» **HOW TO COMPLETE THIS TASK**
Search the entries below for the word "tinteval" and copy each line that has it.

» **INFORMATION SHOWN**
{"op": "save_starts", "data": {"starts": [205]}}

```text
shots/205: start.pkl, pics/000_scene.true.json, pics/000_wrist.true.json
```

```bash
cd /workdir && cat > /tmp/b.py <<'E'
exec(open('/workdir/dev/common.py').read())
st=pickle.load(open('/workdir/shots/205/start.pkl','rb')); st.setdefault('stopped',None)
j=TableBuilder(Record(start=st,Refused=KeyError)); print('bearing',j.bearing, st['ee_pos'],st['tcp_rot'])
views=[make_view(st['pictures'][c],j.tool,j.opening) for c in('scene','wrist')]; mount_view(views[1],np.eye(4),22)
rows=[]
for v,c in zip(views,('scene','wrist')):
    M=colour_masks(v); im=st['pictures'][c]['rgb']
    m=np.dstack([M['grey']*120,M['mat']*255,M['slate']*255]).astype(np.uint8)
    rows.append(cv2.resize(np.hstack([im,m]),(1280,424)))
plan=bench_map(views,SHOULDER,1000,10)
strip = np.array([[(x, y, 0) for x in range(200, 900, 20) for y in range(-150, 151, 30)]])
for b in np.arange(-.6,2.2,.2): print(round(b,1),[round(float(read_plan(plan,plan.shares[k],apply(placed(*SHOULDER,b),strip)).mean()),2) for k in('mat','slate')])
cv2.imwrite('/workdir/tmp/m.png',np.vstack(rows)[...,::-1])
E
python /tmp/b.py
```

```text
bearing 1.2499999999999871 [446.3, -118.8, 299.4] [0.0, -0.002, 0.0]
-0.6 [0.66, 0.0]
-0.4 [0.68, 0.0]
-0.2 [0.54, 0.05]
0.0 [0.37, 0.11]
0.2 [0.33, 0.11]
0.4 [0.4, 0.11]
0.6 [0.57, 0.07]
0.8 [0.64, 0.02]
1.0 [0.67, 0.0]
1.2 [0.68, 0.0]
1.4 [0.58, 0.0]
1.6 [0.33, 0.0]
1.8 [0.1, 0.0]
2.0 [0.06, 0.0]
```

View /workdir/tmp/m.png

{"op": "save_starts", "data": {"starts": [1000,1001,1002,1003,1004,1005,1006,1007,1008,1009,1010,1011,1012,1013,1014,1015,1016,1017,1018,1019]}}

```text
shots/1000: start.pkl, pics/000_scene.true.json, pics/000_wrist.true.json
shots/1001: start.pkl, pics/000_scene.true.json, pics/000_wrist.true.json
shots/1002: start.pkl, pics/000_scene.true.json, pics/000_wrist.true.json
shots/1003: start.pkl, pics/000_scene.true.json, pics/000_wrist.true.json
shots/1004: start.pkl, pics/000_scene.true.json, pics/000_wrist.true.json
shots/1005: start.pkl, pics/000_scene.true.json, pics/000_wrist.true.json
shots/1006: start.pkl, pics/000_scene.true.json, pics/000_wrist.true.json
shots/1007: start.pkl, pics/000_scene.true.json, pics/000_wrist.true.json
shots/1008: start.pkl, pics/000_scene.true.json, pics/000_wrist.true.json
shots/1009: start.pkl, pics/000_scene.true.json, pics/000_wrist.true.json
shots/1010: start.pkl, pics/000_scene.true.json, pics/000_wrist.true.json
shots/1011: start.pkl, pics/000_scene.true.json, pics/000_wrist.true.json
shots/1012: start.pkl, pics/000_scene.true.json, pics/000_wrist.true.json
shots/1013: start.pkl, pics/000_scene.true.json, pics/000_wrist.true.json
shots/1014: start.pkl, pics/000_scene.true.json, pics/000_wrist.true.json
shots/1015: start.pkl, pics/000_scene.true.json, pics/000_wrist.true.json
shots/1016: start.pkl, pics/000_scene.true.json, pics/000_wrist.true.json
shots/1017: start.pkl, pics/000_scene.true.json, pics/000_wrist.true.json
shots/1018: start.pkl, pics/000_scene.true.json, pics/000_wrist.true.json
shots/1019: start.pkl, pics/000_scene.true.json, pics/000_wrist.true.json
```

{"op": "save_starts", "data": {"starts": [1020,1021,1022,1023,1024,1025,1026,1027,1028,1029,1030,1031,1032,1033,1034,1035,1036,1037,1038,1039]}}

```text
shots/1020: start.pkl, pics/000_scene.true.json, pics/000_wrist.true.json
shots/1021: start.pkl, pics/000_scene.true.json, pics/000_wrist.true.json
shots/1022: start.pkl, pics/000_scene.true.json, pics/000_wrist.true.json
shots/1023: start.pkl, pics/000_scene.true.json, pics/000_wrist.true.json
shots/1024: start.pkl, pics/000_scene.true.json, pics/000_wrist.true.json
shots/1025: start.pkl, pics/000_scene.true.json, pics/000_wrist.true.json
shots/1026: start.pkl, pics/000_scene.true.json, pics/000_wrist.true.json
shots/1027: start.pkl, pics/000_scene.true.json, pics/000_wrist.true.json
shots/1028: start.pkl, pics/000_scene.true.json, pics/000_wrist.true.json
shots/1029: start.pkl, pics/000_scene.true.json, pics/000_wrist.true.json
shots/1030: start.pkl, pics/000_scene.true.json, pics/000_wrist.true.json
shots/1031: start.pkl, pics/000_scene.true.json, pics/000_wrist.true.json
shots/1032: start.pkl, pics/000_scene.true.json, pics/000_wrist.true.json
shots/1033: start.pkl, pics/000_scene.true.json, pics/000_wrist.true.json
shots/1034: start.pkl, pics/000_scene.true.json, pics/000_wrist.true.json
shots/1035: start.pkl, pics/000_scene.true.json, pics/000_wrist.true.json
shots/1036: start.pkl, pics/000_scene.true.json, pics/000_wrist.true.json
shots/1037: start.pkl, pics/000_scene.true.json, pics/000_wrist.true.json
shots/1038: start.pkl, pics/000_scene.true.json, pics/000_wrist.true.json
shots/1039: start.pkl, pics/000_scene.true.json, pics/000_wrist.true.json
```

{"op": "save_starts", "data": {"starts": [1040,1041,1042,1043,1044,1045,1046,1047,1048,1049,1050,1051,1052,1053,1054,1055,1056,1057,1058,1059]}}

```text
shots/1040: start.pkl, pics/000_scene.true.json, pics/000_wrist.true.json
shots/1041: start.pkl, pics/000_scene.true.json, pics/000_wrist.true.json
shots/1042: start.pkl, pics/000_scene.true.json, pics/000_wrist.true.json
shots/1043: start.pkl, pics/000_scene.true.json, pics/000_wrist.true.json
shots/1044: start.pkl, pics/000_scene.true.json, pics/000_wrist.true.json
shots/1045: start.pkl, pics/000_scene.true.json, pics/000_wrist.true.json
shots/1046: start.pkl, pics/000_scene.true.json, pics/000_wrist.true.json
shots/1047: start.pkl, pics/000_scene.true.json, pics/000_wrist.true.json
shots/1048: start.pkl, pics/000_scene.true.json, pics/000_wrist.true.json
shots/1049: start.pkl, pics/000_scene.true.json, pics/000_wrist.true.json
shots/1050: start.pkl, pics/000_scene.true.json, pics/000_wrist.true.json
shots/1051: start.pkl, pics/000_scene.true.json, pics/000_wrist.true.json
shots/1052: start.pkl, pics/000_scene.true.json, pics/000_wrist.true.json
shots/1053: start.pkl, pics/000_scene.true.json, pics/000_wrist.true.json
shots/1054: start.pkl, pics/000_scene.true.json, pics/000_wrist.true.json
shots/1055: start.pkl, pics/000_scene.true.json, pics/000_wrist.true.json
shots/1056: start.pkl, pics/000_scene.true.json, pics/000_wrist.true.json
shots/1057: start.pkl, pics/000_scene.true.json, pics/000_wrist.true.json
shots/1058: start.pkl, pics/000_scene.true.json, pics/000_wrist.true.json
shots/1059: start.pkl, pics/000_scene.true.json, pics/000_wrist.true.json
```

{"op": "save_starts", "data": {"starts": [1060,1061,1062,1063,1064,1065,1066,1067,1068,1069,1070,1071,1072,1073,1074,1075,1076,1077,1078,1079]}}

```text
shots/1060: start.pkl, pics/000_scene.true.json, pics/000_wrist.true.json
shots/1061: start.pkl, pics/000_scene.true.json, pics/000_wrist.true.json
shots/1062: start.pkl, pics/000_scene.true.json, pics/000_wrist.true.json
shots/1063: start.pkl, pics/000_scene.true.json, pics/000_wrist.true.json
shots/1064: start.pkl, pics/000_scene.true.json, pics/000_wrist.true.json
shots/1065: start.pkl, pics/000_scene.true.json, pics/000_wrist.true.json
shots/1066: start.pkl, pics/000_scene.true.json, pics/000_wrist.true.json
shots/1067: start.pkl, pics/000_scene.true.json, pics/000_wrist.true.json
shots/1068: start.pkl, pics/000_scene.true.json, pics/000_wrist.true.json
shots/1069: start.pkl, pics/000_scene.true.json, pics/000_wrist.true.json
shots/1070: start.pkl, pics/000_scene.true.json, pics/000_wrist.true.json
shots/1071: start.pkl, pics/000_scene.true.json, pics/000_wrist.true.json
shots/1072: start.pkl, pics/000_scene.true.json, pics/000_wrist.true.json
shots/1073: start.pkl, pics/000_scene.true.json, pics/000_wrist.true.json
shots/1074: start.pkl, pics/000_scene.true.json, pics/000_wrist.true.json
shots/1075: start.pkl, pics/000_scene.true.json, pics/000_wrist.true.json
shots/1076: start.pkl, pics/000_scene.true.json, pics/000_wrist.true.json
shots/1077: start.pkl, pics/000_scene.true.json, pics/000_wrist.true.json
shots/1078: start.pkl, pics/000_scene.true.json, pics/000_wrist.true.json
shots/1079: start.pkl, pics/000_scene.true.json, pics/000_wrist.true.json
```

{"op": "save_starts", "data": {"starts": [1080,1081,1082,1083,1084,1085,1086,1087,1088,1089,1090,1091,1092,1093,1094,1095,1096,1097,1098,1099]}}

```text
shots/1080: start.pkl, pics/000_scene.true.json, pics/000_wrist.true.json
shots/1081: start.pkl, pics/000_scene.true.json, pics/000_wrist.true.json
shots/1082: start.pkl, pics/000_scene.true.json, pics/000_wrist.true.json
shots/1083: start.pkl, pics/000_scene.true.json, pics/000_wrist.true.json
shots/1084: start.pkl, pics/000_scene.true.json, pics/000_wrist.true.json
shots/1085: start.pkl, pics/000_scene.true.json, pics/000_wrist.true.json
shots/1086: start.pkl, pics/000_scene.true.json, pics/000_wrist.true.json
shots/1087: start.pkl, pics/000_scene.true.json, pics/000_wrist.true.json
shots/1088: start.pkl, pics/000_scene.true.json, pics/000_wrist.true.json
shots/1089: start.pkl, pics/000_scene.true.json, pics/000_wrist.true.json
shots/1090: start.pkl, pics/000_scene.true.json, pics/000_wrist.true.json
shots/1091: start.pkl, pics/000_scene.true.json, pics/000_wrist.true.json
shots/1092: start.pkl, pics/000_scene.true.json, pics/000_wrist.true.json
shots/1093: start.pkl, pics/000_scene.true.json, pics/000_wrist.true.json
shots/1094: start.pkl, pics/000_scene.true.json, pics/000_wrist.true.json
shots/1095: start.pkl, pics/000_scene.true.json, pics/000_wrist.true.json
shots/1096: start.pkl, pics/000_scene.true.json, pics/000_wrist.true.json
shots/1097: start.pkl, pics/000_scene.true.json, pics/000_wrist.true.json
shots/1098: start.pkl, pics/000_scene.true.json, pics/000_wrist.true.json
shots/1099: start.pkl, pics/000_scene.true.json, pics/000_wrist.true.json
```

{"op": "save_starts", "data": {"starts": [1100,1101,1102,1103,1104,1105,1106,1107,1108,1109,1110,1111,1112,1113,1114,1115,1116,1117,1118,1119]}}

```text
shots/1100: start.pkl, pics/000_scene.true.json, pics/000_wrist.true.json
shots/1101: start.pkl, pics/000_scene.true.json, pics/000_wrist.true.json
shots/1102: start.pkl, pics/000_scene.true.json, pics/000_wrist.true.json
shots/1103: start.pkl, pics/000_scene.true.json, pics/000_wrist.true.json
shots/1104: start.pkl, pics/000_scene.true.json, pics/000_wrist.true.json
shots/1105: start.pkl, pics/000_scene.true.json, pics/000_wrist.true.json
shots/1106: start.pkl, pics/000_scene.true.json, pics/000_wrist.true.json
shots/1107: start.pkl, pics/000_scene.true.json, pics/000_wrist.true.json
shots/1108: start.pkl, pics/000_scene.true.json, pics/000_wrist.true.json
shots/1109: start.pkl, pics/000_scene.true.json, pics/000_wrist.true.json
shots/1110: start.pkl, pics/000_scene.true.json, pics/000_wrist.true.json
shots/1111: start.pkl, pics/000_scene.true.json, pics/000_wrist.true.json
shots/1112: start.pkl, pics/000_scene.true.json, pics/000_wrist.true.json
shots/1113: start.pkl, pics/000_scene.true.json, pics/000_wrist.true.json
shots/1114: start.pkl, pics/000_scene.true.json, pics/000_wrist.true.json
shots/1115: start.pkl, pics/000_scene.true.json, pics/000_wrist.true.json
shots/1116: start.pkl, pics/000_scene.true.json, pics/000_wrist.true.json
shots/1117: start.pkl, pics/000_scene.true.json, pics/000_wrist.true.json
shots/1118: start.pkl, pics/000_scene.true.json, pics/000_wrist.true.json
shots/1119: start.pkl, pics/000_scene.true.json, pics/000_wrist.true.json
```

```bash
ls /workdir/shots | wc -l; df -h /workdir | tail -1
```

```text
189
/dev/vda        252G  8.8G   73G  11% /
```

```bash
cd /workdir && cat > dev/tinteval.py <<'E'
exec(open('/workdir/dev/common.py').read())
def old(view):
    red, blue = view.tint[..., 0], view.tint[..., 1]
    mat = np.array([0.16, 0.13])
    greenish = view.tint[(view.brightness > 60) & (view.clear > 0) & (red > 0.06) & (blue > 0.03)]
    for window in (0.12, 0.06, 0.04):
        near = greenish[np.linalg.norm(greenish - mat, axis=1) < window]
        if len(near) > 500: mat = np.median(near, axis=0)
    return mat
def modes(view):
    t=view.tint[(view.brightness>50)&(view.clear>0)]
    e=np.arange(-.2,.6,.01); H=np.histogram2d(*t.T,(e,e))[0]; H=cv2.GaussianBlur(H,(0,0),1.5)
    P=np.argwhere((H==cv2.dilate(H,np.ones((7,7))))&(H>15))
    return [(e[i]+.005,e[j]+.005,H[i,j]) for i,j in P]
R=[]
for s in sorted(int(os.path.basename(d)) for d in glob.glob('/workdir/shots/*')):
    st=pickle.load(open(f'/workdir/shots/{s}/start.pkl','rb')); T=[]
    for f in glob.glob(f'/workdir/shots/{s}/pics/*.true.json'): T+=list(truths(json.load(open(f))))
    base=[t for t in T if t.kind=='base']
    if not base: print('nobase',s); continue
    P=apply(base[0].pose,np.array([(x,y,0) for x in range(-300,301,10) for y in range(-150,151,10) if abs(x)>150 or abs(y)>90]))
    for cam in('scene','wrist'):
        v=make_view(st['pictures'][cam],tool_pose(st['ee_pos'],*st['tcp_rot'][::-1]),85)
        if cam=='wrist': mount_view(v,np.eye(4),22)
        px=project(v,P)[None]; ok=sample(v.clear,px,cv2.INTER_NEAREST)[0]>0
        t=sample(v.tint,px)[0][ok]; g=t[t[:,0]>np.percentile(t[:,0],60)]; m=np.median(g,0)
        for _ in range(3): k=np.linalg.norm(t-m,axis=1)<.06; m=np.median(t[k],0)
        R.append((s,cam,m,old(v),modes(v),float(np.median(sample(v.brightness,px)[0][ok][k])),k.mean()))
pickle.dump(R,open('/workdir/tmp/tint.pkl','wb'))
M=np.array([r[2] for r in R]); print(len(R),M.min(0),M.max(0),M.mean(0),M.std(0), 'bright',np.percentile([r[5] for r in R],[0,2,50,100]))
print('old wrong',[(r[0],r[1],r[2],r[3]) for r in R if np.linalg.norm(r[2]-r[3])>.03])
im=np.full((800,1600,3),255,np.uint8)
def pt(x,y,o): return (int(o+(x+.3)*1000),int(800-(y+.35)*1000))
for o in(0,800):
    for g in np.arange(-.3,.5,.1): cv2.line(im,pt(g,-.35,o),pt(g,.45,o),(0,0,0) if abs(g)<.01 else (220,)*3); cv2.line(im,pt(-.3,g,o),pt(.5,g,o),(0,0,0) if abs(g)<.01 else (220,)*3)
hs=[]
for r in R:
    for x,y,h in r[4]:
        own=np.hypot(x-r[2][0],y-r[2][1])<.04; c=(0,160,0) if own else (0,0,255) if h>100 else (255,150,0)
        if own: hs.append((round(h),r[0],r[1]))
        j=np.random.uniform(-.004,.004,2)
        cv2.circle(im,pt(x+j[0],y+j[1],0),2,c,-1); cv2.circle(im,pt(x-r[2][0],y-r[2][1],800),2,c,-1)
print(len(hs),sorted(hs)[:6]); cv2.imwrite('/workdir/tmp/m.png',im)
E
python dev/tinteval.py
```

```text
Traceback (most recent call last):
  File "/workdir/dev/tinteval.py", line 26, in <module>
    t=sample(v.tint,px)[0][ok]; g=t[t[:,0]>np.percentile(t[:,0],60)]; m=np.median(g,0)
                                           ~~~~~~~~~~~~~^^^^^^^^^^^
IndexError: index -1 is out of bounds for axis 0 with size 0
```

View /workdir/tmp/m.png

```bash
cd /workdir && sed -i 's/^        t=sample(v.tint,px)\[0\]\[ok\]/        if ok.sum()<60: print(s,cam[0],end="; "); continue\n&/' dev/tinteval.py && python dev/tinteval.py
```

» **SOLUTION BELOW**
cd /workdir && cat > dev/tinteval.py <<'E'
python dev/tinteval.py
  File "/workdir/dev/tinteval.py", line 26, in <module>
cd /workdir && sed -i 's/^        t=sample(v.tint,px)\[0\]\[ok\]/        if ok.sum()<60: print(s,cam[0],end="; "); continue\n&/' dev/tinteval.py && python dev/tinteval.py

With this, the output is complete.